Особое место эта тема заняла в литературе и искусстве «серебряного» века, что совпало с эпохой интенсивной сексуальной эксплуатации детства в России. В монографии Лоры Энгельштейн приводится обширная сводка данных о детской проституции в начале XX века и появлении печально знаменитого образа, придуманного Лео Таксилем — «маленькие молящиеся девочки»14. Детское тело оказалось вовлеченным во все виды обычных, и девиантных сексуальных отношений. Не случайно многие выдающиеся деятели русской культуры, так или иначе, затронули тему детской эротики. Федор Сологуб в «Мелком бесе» впервые в русской литературе попытался разобраться в вопросе, который мучил мальчика Сашу, соблазняемого девушкой Людмилой: «Что же ей надо? Вот они полуобнаженные оба, и с их освобожденною плотью связано принести свою кровь и свое тело в сладостную жертву её желаниями, своему стыду?»15. Далее последовали «тихие мальчики» — андрогины Триродова из «Творимой легенды».
Создается впечатление, что сто лет назад в России произошел мощный выплеск эротической энергии, затронувший все границы и половые и возрастные.

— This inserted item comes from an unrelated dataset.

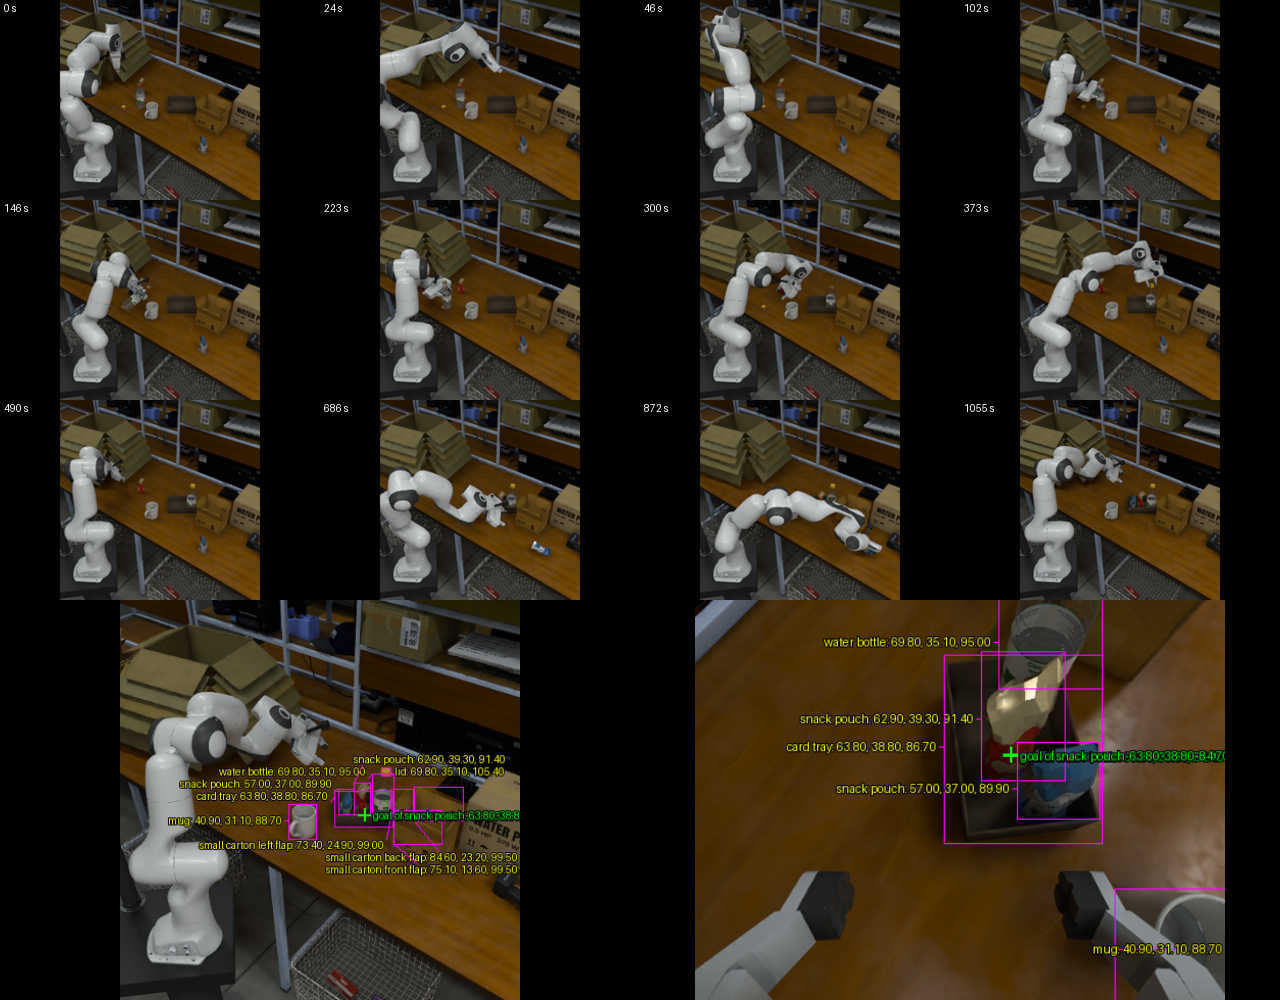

Практически все гении «серебряного» века были сексуально «избыточны» с самого детства (А. Блок, В. Брюсов, А. Белый, З. Гиппиус, Д. Хармс, М. Кузмин) и переходили грань «дозволенного» временем и эпохой. Упомянем только основные концепции и их авторов, с возможным личным вкладом в практическое воплощение теории. В.В. Розанов воспевавший «содомическое начало» и своеобразное феминизированное славянофильство, который, по его словам, «с утра песни пел» после того как его 12-летнего мальчика совратила 40-летняя женщина, приводит такую историю: на Кавказе судят персиянина. Председатель суда просит рассказать как было дело. Тот говорит: «Был сад. И в нэм дэрево. Тут я увидэл мальчика такого маленького… И хорошенького… И глазки как у газэли… И волосы — смоль-черные… И животик у него как персик… Присяжные: — Не виновен»16.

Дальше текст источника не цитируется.